Sure, Escape Total Hell kicks off the album with what could have been an S.O.D. mosh part, but it's ready to speed up quickly and it doesn't even think about slowing down again, except as one tease midway before launching right back into full gear again. The previous album feels like it was stuck in third gear compared to this, which is pedal to the metal all the way. This is a quintessential song for Midnight too, hearkening right back to the early days of extreme metal. There's Bathory here and Venom and even someone like Bulldozer. The riffs are simple but they're relentless.

The most unusual aspect to Expect Total Hell is that it lasts almost three and a half minutes, which makes it almost an epic for Midnight. There are ten tracks on offer here but this is the only one to reach three minutes. The entire album has stripped off, washed up and gone to bed in not far over twenty-five minutes. When an album is over three minutes shorter than Reign in Blood, even with the same number of tracks, then you know it's inherently stripped down to its vicious essence.

All ten of these tracks get down to business immediately and don't waste time wrapping up when they're done, even something like Slave of the Blade, which is a tad slower than the tracks before it, playing out with even more of a Tank vibe to the guitarwork than others, both the riffs and the solos, and an Exciter transition into the chorus. As you might imagine from the names I've thrown out there as comparisons, everything's old school here. In many ways, Midnight's sound is close to everything I loved about heavy metal in the mid eighties. There's NWOBHM riffing, the tempo of early speed metal and the edge of proto-extreme metal, all at the same time.

In many ways, Athenar has found the balance point between early Saxon and early Bathory, but I can't figure out which way that goes. Maybe it's both in turn. Dungeon Lust isn't light years away from Saxon covering Return of the Darkness and Evil, while Nuclear Savior has moments where it could be Bathory covering Motorcycle Man. There's Motörhead all over Expect Total Hell and in a whole bunch of the other songs too. There's Tank everywhere. Mercyless Slaughtor (sic) goes back to that S.O.D. moshing mindset. F.O.A.L. kicks off like Girlschool but is presumably another Venom homage, a nod to their F.O.A.D.
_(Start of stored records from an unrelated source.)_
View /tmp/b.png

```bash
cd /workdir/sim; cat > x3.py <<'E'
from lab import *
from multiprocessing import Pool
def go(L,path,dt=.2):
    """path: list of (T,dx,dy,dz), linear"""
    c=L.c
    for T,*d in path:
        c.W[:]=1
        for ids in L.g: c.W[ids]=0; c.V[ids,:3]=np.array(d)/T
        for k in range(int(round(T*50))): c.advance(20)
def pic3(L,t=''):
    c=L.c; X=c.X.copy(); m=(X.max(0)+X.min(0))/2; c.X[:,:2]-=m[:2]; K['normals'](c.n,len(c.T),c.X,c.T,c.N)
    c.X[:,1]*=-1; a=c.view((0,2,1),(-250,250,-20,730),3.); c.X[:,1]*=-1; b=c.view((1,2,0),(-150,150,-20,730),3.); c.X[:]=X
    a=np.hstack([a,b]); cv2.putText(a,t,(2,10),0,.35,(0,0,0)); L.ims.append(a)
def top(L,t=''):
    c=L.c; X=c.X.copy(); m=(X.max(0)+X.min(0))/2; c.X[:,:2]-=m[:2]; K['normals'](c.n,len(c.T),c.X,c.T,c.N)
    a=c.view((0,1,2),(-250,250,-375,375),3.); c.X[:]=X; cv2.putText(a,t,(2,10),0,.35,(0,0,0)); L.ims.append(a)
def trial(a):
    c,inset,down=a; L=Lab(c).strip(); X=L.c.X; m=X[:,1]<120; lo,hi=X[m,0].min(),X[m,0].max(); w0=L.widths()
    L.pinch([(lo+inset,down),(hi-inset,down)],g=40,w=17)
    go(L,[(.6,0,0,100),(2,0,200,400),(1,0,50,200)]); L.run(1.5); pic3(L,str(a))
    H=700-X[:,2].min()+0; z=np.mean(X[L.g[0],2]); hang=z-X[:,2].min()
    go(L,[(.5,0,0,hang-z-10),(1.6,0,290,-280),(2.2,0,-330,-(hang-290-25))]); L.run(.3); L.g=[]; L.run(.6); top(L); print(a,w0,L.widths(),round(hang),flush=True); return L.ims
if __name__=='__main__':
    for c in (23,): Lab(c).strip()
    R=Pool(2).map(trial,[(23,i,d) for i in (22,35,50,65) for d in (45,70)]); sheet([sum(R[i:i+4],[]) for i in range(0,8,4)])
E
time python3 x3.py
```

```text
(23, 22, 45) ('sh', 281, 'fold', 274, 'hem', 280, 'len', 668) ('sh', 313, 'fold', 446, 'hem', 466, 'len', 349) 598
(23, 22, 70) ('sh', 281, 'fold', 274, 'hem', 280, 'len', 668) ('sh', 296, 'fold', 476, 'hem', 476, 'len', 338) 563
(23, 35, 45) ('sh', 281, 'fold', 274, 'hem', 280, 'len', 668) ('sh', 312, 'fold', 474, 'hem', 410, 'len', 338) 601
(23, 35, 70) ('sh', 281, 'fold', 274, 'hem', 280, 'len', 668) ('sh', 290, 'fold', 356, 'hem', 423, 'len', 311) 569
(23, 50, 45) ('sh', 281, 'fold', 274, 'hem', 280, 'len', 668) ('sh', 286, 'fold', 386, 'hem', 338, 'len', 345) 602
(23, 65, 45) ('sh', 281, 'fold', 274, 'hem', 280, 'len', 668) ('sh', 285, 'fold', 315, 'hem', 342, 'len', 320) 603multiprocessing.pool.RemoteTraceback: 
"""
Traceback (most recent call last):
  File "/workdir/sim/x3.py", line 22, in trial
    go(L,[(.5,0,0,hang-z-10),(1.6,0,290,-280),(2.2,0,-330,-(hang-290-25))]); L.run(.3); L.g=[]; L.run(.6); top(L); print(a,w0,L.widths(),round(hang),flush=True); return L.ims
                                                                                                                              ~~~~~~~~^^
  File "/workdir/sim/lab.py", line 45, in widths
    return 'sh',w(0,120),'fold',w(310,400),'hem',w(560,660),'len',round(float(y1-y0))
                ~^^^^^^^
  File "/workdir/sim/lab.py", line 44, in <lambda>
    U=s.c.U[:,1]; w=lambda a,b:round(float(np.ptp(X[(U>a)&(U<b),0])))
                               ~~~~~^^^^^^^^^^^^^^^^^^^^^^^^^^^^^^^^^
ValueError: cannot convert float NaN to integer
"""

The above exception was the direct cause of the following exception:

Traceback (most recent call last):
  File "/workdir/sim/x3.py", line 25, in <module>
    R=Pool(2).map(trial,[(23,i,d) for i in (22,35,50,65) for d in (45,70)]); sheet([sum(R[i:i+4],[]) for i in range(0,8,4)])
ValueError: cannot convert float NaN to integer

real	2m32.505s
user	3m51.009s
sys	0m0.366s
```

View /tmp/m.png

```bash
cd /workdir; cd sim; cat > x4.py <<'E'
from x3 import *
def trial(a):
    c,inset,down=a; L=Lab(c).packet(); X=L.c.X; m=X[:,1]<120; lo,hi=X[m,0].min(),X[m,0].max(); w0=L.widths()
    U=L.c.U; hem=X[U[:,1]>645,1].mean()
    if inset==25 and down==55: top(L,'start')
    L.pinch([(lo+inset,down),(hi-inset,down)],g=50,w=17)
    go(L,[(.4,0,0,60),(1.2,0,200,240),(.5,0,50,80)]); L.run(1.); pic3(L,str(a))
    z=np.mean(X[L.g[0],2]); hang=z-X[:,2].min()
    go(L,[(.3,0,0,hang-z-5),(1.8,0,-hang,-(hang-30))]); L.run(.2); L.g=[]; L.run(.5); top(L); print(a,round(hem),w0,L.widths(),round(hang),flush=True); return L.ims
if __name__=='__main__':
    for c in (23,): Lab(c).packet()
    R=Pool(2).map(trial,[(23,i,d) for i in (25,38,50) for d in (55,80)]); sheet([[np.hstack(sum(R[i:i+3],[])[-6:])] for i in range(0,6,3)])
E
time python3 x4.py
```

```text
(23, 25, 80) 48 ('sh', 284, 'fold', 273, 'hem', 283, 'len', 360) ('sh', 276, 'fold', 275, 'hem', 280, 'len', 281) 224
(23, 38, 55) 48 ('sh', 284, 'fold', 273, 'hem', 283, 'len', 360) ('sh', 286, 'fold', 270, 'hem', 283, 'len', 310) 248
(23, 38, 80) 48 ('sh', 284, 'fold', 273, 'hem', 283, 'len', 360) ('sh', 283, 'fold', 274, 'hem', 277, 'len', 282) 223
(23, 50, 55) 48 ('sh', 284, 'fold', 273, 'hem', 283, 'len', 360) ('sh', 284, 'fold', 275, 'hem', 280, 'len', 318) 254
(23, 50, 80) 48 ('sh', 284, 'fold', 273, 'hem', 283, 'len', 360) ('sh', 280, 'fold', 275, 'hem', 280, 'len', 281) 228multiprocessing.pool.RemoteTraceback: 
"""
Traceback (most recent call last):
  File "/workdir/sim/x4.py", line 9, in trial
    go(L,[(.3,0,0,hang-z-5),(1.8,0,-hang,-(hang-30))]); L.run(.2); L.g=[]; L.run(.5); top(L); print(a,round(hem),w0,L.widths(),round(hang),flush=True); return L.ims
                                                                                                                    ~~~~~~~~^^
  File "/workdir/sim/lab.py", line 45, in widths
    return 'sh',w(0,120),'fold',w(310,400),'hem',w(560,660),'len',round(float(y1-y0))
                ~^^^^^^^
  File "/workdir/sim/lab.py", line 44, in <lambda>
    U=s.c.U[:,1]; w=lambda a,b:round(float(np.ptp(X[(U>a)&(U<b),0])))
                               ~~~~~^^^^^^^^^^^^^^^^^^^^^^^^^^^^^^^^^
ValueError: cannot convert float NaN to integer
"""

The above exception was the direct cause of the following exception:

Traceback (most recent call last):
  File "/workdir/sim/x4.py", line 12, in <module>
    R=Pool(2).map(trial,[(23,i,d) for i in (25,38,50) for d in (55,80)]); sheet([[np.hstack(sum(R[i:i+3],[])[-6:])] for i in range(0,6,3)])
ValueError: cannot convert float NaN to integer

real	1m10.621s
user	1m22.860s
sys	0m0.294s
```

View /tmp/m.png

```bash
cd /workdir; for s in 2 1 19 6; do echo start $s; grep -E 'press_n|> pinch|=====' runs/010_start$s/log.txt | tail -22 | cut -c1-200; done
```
Of course, extreme metal has moved on a long way in the half a century since all those tracks saw original release, but you wouldn't be able to tell listening to Midnight. The most modern sounds to be found here are the black metal tinges to Athenar's Cronos-inspired vocals and the 21st century production values. Bathory never sounded this clear. He's still back in the early eighties and I have no complaints. I'm just fascinated in how he varies his influences depending on which instrument he's playing. When he's behind the kit, he's Philthy Animal Taylor. On bass, he's Cronos. When he's playing a guitar, he's Mick Tucker and Peter Brabbs of Tank.

And, at the end of the day, he's Athenar, because, as much as we can hear all those influences as if there were closed captions pointing them out to us, the result sounds like Midnight. While I only gave Let There Be Witchery a 6/10, because it sounded like a slower, watered down version of the Midnight I saw on stage, I'm happy to give this one an easy 7/10 because it has all the energy and pace of the Midnight I saw on stage. I'd go higher, because it's so much fun, but the constant lack of originality brings it back down again. So a safe 7/10 it is this time out for a more authentic take on Midnight.